My self-esteem is really low in most areas. If I'm feeling particularly miserabl about myself I'll usually end up wallowing in self-pity for a bit, and maybe watch tv shows on netflix while I wallow. Eventually I'll get bored and restless and will find myself something to do that's either productive or more enjoyable. Then I feel better about myself!

I also find that when I'm depressed I slack off in taking nice care of my appearance. When I start to come out of it, I'll usually want to dye my hair and put more effort into how I dress and whatnot.

I'll start meeting my goals that I've gotten behind on (chores, usually!) and then feel proud of myself for seeing just how quickly I can actually get it done (often there's some guilt in there about 'why didn't you just keep up with this?!' but I remind myself that it was the depression and lack of energy...).

Enjoy the normal times
I did the same thing the last 5 months.
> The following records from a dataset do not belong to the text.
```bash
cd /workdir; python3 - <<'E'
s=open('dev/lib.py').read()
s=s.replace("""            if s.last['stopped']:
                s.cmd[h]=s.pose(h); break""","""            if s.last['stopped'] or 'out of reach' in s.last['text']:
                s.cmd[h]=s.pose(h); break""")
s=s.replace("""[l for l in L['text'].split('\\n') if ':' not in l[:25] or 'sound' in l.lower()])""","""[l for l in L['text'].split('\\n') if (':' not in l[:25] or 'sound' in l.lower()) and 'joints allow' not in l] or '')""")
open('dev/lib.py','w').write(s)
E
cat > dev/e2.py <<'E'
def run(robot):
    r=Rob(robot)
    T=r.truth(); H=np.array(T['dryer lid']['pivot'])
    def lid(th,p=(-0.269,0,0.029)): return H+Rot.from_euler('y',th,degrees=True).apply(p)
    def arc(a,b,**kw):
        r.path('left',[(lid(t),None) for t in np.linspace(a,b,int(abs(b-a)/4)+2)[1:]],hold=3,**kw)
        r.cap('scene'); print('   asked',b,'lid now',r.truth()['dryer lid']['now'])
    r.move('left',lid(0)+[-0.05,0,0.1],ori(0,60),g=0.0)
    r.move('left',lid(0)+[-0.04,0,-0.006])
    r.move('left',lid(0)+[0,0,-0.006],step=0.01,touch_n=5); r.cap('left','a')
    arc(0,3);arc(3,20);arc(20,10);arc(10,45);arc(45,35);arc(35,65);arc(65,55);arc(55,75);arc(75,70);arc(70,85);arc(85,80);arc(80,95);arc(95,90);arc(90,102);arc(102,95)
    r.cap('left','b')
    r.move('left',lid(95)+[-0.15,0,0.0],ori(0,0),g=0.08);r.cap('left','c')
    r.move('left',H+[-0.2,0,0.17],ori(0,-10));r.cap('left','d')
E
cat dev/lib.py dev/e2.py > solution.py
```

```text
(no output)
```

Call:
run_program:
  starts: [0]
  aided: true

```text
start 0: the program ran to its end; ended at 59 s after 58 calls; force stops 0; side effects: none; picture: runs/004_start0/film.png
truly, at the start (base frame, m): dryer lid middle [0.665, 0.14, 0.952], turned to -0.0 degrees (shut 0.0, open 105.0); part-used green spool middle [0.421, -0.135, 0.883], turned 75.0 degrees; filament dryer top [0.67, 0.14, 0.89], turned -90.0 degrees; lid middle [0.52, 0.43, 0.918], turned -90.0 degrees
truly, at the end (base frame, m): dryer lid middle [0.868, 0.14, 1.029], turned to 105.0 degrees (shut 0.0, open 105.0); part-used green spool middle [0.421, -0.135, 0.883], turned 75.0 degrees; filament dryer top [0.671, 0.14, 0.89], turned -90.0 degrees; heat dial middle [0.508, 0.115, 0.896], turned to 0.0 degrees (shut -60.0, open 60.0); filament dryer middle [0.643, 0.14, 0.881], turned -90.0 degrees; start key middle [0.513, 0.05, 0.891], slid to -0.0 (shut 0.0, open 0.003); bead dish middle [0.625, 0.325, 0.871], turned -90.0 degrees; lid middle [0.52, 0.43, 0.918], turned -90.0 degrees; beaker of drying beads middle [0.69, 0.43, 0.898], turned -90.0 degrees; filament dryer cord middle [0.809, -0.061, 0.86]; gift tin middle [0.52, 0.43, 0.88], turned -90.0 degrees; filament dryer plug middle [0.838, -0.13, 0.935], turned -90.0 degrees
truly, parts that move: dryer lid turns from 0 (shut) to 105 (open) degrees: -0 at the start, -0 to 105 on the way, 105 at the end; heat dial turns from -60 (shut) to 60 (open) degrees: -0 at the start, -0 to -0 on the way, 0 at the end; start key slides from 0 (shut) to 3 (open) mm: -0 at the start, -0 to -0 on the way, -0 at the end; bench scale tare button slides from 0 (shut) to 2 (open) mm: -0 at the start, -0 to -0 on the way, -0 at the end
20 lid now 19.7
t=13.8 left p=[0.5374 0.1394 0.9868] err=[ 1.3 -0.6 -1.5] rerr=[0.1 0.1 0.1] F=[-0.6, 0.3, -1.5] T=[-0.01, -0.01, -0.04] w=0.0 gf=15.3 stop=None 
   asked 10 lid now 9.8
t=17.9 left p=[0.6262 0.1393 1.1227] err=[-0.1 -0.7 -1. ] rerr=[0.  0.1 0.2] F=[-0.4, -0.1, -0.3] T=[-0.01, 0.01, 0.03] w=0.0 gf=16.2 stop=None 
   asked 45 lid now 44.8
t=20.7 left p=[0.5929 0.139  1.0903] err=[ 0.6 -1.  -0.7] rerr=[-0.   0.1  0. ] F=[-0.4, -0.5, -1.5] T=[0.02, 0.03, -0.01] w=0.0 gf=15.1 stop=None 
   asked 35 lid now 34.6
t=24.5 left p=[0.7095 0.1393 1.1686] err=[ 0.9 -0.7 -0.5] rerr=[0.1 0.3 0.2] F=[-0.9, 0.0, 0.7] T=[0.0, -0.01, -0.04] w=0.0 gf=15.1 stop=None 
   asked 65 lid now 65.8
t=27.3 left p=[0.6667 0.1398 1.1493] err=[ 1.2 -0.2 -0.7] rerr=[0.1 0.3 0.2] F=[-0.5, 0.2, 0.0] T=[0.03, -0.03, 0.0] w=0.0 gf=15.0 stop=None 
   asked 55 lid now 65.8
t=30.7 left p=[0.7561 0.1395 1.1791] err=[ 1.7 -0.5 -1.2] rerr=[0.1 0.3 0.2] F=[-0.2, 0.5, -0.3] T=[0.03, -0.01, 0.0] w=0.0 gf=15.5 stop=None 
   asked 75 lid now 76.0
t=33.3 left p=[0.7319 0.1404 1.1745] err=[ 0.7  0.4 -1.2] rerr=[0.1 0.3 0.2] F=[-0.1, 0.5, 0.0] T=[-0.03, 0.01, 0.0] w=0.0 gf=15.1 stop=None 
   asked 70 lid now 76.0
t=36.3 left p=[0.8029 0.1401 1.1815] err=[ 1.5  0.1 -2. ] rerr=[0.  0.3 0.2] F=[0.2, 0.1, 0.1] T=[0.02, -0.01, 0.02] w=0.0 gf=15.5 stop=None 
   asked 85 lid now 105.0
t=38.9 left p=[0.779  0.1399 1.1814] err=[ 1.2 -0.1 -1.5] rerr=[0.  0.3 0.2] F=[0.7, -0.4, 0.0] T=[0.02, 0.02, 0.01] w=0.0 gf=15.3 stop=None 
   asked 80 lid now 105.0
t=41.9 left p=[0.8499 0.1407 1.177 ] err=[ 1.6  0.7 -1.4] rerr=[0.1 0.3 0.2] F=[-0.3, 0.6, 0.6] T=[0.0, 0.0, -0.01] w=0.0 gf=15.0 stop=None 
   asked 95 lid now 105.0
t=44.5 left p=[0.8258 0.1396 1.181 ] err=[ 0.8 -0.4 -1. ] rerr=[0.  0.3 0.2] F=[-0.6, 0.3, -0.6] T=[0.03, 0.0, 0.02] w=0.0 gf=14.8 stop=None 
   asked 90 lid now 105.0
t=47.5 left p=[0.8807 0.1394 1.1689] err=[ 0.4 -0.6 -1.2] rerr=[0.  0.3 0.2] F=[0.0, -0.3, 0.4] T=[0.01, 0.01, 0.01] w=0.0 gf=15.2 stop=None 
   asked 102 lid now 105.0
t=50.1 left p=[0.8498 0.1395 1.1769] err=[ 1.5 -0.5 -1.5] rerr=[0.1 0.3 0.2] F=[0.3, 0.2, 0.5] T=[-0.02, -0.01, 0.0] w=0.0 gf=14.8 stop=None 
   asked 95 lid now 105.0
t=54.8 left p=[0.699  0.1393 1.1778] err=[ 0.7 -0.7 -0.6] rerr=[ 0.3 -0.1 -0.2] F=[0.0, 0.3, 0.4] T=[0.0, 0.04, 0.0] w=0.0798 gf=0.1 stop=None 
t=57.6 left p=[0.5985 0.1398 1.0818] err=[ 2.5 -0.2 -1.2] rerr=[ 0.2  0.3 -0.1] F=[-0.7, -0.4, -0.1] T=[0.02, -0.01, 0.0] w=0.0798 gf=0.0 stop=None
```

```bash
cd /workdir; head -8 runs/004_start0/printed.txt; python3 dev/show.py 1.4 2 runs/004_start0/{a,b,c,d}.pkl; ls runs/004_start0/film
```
Been watching more TV then I've ever done before, didn't take care of my hair, lacked organization (which I never change). I felt proud this morning when I got up at 6am and made breakfast, it was the first time I've woke up that early since everything happened. I know the feeling of wallowing in self pity. It seems like there is nothing better to do, bud in doing so it makes everyone around miserable too. I've found that my family is really happy these past couple of days because they've seen how I've finally found peace. I spent so much time hatting myself and being very critical. I've realized now that all I am missing is my confidence and I'll be back close to normal, but at the same time a different man. Good luck and thanks for the advice. Hope you're doing splendid.